PSI Tetap Dukung Penuh 8 Parpol yang Tolak Pemilu Proporsional Tertutup
Politik | 10 Januari 2023, 11:22 WIBJAKARTA, KOMPAS.TV – Partai Solidaritas Indonesia (PSI) menyatakan mendukung penuh sikap delapan partai politik (parpol) parlemen yang menolak sistem proporsional tertutup atau coblos partai.
Pernyataan itu menyusul adanya pertemuan delapan parpol parlemen di Nusantara Room, Hotel Dharmawangsa, Jakarta Selatan, pada Minggu 8 Januari 2023.
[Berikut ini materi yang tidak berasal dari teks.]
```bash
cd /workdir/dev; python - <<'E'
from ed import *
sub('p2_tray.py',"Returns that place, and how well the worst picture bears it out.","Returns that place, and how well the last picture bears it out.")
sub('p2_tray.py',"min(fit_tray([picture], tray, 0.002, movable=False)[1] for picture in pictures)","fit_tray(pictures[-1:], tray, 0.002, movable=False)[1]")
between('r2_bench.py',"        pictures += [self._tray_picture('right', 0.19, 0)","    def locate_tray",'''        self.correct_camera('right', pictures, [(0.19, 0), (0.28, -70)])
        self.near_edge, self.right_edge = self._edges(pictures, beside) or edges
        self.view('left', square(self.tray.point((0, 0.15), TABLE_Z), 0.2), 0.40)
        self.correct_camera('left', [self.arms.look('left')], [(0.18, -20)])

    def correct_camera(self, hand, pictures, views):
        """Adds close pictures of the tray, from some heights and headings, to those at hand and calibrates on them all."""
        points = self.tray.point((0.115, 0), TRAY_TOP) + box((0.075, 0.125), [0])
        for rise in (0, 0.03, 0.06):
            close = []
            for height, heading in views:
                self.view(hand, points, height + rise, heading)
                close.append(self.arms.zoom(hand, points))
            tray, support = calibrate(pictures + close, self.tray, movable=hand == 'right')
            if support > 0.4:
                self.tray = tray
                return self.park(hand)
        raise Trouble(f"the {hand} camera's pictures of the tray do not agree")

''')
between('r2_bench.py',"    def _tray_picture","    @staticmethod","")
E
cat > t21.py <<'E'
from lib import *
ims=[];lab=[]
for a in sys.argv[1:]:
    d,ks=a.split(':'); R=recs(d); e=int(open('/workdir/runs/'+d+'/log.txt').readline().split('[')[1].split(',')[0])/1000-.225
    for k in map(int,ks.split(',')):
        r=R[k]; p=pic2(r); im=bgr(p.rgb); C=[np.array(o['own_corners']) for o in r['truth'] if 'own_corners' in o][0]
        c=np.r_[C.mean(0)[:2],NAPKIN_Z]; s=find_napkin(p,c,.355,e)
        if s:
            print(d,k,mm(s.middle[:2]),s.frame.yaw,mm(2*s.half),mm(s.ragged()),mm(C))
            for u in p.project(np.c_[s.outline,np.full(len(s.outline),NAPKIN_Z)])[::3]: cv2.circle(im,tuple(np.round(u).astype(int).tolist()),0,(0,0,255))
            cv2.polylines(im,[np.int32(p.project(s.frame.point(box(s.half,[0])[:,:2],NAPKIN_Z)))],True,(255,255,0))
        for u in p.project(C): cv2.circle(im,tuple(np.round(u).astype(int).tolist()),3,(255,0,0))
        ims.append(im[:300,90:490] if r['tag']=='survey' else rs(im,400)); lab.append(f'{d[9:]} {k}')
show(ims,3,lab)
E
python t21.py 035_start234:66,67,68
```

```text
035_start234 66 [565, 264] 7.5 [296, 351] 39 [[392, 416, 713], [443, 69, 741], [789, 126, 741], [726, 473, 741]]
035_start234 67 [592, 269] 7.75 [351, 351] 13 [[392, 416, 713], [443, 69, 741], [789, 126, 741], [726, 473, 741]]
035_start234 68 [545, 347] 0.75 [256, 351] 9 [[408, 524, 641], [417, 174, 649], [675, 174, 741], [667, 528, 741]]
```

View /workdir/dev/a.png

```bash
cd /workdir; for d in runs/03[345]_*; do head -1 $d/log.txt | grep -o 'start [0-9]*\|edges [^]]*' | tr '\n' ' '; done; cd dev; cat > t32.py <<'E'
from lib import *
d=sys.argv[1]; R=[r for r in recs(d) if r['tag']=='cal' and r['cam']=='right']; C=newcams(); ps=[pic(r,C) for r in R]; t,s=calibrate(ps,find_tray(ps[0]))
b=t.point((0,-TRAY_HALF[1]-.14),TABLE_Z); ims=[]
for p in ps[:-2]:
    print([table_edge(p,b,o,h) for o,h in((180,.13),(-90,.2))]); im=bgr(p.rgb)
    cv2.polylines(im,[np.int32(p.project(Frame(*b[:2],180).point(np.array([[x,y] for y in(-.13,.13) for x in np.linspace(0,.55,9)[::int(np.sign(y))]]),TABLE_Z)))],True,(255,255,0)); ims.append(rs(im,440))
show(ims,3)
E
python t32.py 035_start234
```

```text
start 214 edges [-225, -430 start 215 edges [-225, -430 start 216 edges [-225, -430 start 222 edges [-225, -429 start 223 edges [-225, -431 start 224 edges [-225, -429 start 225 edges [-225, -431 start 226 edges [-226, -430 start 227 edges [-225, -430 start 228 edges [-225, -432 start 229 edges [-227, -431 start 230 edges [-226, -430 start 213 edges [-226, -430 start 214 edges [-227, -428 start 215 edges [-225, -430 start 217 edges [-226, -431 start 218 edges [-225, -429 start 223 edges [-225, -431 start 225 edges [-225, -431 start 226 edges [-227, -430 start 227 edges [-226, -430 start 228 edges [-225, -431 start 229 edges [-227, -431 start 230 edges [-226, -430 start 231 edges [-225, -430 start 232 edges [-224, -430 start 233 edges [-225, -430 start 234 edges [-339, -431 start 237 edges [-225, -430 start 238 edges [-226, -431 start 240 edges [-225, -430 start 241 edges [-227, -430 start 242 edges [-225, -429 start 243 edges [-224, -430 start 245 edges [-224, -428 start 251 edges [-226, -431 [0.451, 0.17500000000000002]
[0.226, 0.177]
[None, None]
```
“Sejak awal wacana sistem proporsional tertutup kembali mengemuka pasca adanya gugatan ke Mahkamah Konstitusi, PSI sudah langsung tegas menolak sistem proporsional tertutup atau coblos partai,” ujar Ketua DPP PSI Isyana Bagoes Oka melalui keterangan tertulisnya di laman resmi PSI, Minggu, (8/1/2023).
Diketahui, delapan parpol di DPR membuat pernyataan sikap agar MK tidak mengabulkan gugatan judicial review (JR) dan tetap mempertahankan sistem pemilu proporsional terbuka atau coblos caleg.
Isyana mengemukakan, pihaknya meminta Mahkamah Konstitusi untuk tetap konsisten dengan Putusan MK Nomor 22-24/PUU-VI/2008 pada 23 Desember 2008, dengan mempertahankan pasal 168 ayat (2) UU No.7 tahun 2017 sebagai wujud ikut menjaga kemajuan demokrasi Indonesia.
Baca Juga: Sistem Pemilu Proporsional Tertutup Ditolak 8 Parpol, Puan: Ya Silakan Saja, MK Memutuskan
“PSI berharap, dengan adanya sikap delapan parpol parlemen yang menolak sistem proporsional tertutup, Pemilu 2024 tetap dapat berjalan dengan sistem proporsional terbuka, sehingga hak masyarakat tidak hilang untuk bisa memilih langsung dan mengetahui betul calon-calon wakil rakyat yang akan mewakili aspirasi mereka di parlemen,” imbuhnya.
Sebelumnya, Juru Bicara PSI Ariyo Bimmo mengatakan, pihaknya akan mengajukan permohonan sebagai pihak terkait dalam uji materi terhadap sistem proporsional terbuka yang ada di dalam UU nomor 7 tahun 2017 tentang Pemilu kepada Mahkamah Konstitusi (MK). Adapun permohonan tersebut akan diajukan dalam waktu dekat.
Salah satu alasannya adalah karena adanya kerugian konstitusional yang bisa dialami PSI seandainya perkara tersebut dilanjutkan.
Pihaknya berharap Mahkamah Konstitusi akan memutus bahwa perkara tersebut merupakan ranah pembentuk undang-undang atau open legal policy.